The described approach to measuring vinegar strength was an early version of the analytical technique known as titration analysis. A typical titration analysis involves the use of a buret (see image below) to make incremental additions of a solution containing a known concentration of some substance (the titrant) to a sample solution containing the substance whose concentration is to be measured (the analyte).


(a) A student fills a buret in preparation for a titration analysis. (b) A typical buret permits volume measurements to the nearest 0.1 mL. Image credit:- a: modification of work by Mark Blaser and Matt Evans; b: modification of work by Mark Blaser and Matt Evans

The titrant and analyte undergo a chemical reaction of known stoichiometry, and so measuring the volume of titrant solution required for complete reaction with the analyte (the equivalence point of the titration) allows calculation of the analyte concentration. The equivalence point of a titration may be detected visually if a distinct change in the appearance of the sample solution accompanies the completion of the reaction.

The halt of bubble formation in the classic vinegar analysis from the previous lesson is one such example, though, more commonly, special dyes called indicators are added to the sample solutions to impart a change in color at or very near the equivalence point of the titration.

Equivalence points may also be detected by measuring some solution property that changes in a predictable way during the course of the titration. Regardless of the approach taken to detect a titration’s equivalence point, the volume of titrant actually measured is called the end point.

Properly designed titration methods typically ensure that the difference between the equivalence and end points is negligible. Though any type of chemical reaction may serve as the basis for a titration analysis, the three described in this chapter (precipitation, acid-base, and redox) are most common. Additional details regarding titration analysis are provided in the chapter on acid-base equilibria.

Titration Analysis: Example

The end point in a titration of a 50.00-mL sample of aqueous HCl was reached by addition of 35.23 mL of 0.250 M NaOH titrant.
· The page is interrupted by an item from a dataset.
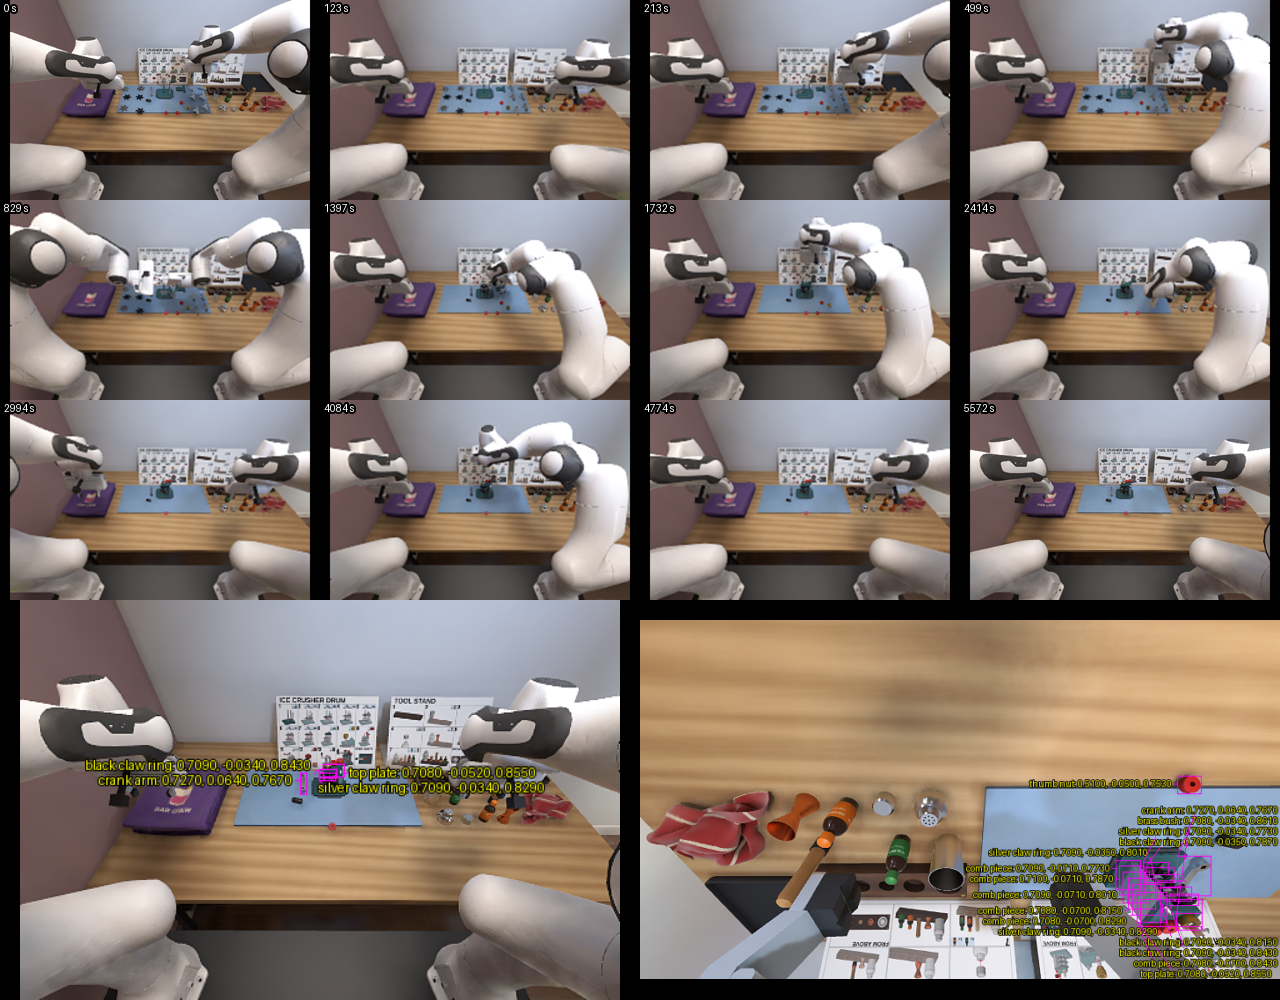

The titration reaction is:

\(\mathrm{HCl}(aq) + \mathrm{NaOH}(aq) \longrightarrow \mathrm{NaCl}(aq) + \mathrm{H_2O}(l)\)

What is the molarity of the HCl?


As for all reaction stoichiometry calculations, the key issue is the relation between the molar amounts of the chemical species of interest as depicted in the balanced chemical equation. The approach outlined in previous lessons is followed, with additional considerations required, since the amounts of reactants provided and requested are expressed as solution concentrations.

For this exercise, the calculation will follow the following outlined steps:


Image credit: OpenStax, Chemistry

The molar amount of HCl is calculated to be:

\(\require{cancel}\mathrm{35.23 \; \cancel{mL \; NaOH}} × \cfrac{\mathrm{1 \; \cancel{L}}}{\mathrm{1000 \; \cancel{mL}}} × \cfrac{\mathrm{0.250 \; \cancel{mol \; NaOH}}}{\mathrm{1 \; \cancel{L}}} × \cfrac{\mathrm{1 \; \cancel{mol \; HCl}}}{\mathrm{1 \; \cancel{mol \; NaOH}}} = 8.81 × 10^{-3} \text{ mol HCl}\)

Using the provided volume of HCl solution and the definition of molarity, the HCl concentration is:

\(M = \cfrac{\text{mol HCl}}{\text{L solution}}\)

\(M = \cfrac{8.81 × 10^{-3} \text{ mol HCl}}{50.00 \text{ mL} × \frac{1 \text{ L}}{1000 \text{mL}}}\)

\(M = 0.176 M\)

Note: For these types of titration calculations, it is convenient to recognize that solution molarity is also equal to the number of millimoles of solute per milliliter of solution:

\(M = \cfrac{\text{mol solute}}{\text{L solution}} × \cfrac{\frac{10^3 \text{ mmol}}{\text{mol}}}{\frac{10^3 \text{ mL}}{\text{L}}} = \cfrac{\text{mmol solute}}{\text{mL solution}}\)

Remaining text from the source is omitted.